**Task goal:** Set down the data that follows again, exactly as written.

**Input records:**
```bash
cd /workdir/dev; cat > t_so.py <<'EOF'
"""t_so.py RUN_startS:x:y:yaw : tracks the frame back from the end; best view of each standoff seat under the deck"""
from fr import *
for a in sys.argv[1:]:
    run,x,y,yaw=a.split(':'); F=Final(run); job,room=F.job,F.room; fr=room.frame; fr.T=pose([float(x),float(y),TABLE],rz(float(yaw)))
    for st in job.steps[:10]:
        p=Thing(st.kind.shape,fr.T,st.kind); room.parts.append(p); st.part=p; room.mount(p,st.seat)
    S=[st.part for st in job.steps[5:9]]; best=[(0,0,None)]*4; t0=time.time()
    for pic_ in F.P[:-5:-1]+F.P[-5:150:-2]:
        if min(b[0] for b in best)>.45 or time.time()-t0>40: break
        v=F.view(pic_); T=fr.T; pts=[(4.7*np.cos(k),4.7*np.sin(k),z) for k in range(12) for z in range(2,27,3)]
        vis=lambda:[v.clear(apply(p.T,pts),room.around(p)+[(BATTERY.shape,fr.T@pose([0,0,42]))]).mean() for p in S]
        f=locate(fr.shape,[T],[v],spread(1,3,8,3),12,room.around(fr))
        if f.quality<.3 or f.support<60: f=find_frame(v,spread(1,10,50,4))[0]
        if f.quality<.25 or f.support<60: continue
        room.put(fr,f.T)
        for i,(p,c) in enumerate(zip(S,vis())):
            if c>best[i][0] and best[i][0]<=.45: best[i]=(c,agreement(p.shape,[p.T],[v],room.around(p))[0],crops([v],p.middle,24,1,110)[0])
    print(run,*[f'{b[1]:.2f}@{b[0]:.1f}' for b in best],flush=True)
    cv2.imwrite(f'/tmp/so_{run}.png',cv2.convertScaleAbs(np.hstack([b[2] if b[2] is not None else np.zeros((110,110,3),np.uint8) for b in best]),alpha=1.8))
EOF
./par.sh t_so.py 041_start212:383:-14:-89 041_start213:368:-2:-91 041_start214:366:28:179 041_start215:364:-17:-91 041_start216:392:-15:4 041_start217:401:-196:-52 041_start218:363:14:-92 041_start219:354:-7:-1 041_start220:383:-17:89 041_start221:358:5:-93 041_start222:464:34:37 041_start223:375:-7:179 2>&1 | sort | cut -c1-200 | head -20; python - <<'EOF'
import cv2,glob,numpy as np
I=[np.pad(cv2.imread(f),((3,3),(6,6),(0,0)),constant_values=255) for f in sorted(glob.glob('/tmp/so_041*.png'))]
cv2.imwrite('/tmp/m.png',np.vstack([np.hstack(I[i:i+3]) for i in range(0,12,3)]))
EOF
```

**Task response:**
```bash
cd /workdir/dev; cat > t_so.py <<'EOF'
"""t_so.py RUN_startS:x:y:yaw : tracks the frame back from the end; best view of each standoff seat under the deck"""
from fr import *
for a in sys.argv[1:]:
    run,x,y,yaw=a.split(':'); F=Final(run); job,room=F.job,F.room; fr=room.frame; fr.T=pose([float(x),float(y),TABLE],rz(float(yaw)))
    for st in job.steps[:10]:
        p=Thing(st.kind.shape,fr.T,st.kind); room.parts.append(p); st.part=p; room.mount(p,st.seat)
    S=[st.part for st in job.steps[5:9]]; best=[(0,0,None)]*4; t0=time.time()
    for pic_ in F.P[:-5:-1]+F.P[-5:150:-2]:
        if min(b[0] for b in best)>.45 or time.time()-t0>40: break
        v=F.view(pic_); T=fr.T; pts=[(4.7*np.cos(k),4.7*np.sin(k),z) for k in range(12) for z in range(2,27,3)]
        vis=lambda:[v.clear(apply(p.T,pts),room.around(p)+[(BATTERY.shape,fr.T@pose([0,0,42]))]).mean() for p in S]
        f=locate(fr.shape,[T],[v],spread(1,3,8,3),12,room.around(fr))
        if f.quality<.3 or f.support<60: f=find_frame(v,spread(1,10,50,4))[0]
        if f.quality<.25 or f.support<60: continue
        room.put(fr,f.T)
        for i,(p,c) in enumerate(zip(S,vis())):
            if c>best[i][0] and best[i][0]<=.45: best[i]=(c,agreement(p.shape,[p.T],[v],room.around(p))[0],crops([v],p.middle,24,1,110)[0])
    print(run,*[f'{b[1]:.2f}@{b[0]:.1f}' for b in best],flush=True)
    cv2.imwrite(f'/tmp/so_{run}.png',cv2.convertScaleAbs(np.hstack([b[2] if b[2] is not None else np.zeros((110,110,3),np.uint8) for b in best]),alpha=1.8))
EOF
./par.sh t_so.py 041_start212:383:-14:-89 041_start213:368:-2:-91 041_start214:366:28:179 041_start215:364:-17:-91 041_start216:392:-15:4 041_start217:401:-196:-52 041_start218:363:14:-92 041_start219:354:-7:-1 041_start220:383:-17:89 041_start221:358:5:-93 041_start222:464:34:37 041_start223:375:-7:179 2>&1 | sort | cut -c1-200 | head -20; python - <<'EOF'
import cv2,glob,numpy as np
I=[np.pad(cv2.imread(f),((3,3),(6,6),(0,0)),constant_values=255) for f in sorted(glob.glob('/tmp/so_041*.png'))]
cv2.imwrite('/tmp/m.png',np.vstack([np.hstack(I[i:i+3]) for i in range(0,12,3)]))
EOF
```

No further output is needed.